Women who lived within that distance to fracking operations in Pennsylvania were 25 percent more likely to give birth to low-weight infants than were mothers who lived more than two miles beyond the sites.

The five-year study of more than 1.1 million births in the state between 2004 and 2013, published Wednesday in the journal Science Advances, also found lower birth weights, although not as low, in infants whose mothers lived between half a mile and two miles from a fracking site. Beyond two miles, there was no indication of any health effect to newborns, a significant drop-off, the study said.

“I think I was surprised by the magnitude of the impact within the half-mile radius,” said Michael Greenstone, a professor and director of the Energy Policy Institute at the University of Chicago, and one of three authors of the study. There are about 4 million births per year in the United States. According to the study’s research, about 30,000 births are within half a mile of a fracking site and 100,000 are within two miles. “I don’t think that’s an insubstantial number,” Greenstone said.

Greenstone said it’s important not to read too much into the study’s conclusion. “I like to joke that there’s a little bit for everyone to hate in this paper,” he said. “There’s a big effect within one kilometer of sites, which the oil and gas industry dislikes, but the impact on the population beyond that may not be massive, which opponents of fracking won’t like.”

Reid Porter, a spokesman for the American Petroleum Institute, an advocacy group for the oil and gas industry, condemned the study, saying that while it addresses a legitimate health issue in the United States, it “fails to consider important factors like family history, parental health, lifestyle habits” and other factors that lead to low birth weight.

In his emailed statement, Porter did not address why those factors might have led to underweight babies near the sites but not farther from them.

Food and Water Watch, a nonprofit environmental group, referred to the study in calling on Pennsylvania Gov. Tom Wolf (D), who wants to expand hydraulic fracturing in the state, to reverse course.

“This study adds to existing scientific literature that tells us the serious health consequences linked to fracking,” the group’s executive director, Wenonah Hauter, said in a statement. “Unfortunately, Gov. Wolf [is] encouraging news drilling and expanding fossil fuel operations. We call on him to heed the science.”

When Greenstone and his co-authors — Janet Currie, a Princeton University economics professor, and Katherine Meckel, an assistant professor of economics at the University of California at Los Angeles — embarked on the research, he said, the aim wasn’t to condemn fracking, which is a relatively new method of drilling vertically underground, then switching to a horizontal direction to reach gas trapped in shale rock formations.

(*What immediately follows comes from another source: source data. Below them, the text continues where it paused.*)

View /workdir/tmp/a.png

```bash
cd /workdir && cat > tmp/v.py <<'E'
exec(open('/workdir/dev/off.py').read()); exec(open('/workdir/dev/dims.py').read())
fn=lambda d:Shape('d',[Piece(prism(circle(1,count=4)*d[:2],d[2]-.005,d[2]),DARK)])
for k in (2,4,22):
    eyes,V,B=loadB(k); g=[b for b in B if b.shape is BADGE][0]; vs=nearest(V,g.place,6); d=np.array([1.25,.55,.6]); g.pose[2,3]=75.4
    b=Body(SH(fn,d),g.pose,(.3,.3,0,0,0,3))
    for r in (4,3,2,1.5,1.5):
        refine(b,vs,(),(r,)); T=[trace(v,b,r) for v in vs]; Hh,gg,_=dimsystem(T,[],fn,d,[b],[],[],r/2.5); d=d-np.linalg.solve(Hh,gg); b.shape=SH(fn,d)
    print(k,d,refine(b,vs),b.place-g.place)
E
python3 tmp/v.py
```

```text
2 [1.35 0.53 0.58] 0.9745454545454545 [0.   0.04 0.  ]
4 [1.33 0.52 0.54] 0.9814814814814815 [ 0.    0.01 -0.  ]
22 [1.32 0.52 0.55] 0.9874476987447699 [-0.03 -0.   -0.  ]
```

The practice has come under scrutiny because of the potentially toxic chemicals used to crack the shale and the amount of water used to force out natural gas. State health officials and residents near fracking operations have complained that wastewater from fracking taints local drinking water. Companies in some cases have been forced to provide bottled drinking water for residents who relied on underground wells. A number of states, such as Maryland and New Jersey, have banned fracking.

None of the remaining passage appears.